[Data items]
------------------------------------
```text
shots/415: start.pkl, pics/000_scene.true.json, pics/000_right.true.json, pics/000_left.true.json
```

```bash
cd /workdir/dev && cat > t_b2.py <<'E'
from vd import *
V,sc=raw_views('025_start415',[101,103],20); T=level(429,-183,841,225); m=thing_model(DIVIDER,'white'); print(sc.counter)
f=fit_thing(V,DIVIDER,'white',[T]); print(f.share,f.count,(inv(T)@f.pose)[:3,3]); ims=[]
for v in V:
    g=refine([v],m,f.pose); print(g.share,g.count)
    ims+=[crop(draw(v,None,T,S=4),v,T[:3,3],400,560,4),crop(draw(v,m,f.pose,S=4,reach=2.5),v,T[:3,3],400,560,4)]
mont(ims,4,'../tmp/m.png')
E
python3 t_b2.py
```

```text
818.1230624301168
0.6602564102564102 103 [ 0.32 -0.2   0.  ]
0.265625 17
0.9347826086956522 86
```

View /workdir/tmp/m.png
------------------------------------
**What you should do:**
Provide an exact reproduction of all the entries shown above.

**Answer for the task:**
```text
shots/415: start.pkl, pics/000_scene.true.json, pics/000_right.true.json, pics/000_left.true.json
```

```bash
cd /workdir/dev && cat > t_b2.py <<'E'
from vd import *
V,sc=raw_views('025_start415',[101,103],20); T=level(429,-183,841,225); m=thing_model(DIVIDER,'white'); print(sc.counter)
f=fit_thing(V,DIVIDER,'white',[T]); print(f.share,f.count,(inv(T)@f.pose)[:3,3]); ims=[]
for v in V:
    g=refine([v],m,f.pose); print(g.share,g.count)
    ims+=[crop(draw(v,None,T,S=4),v,T[:3,3],400,560,4),crop(draw(v,m,f.pose,S=4,reach=2.5),v,T[:3,3],400,560,4)]
mont(ims,4,'../tmp/m.png')
E
python3 t_b2.py
```

```text
818.1230624301168
0.6602564102564102 103 [ 0.32 -0.2   0.  ]
0.265625 17
0.9347826086956522 86
```

View /workdir/tmp/m.png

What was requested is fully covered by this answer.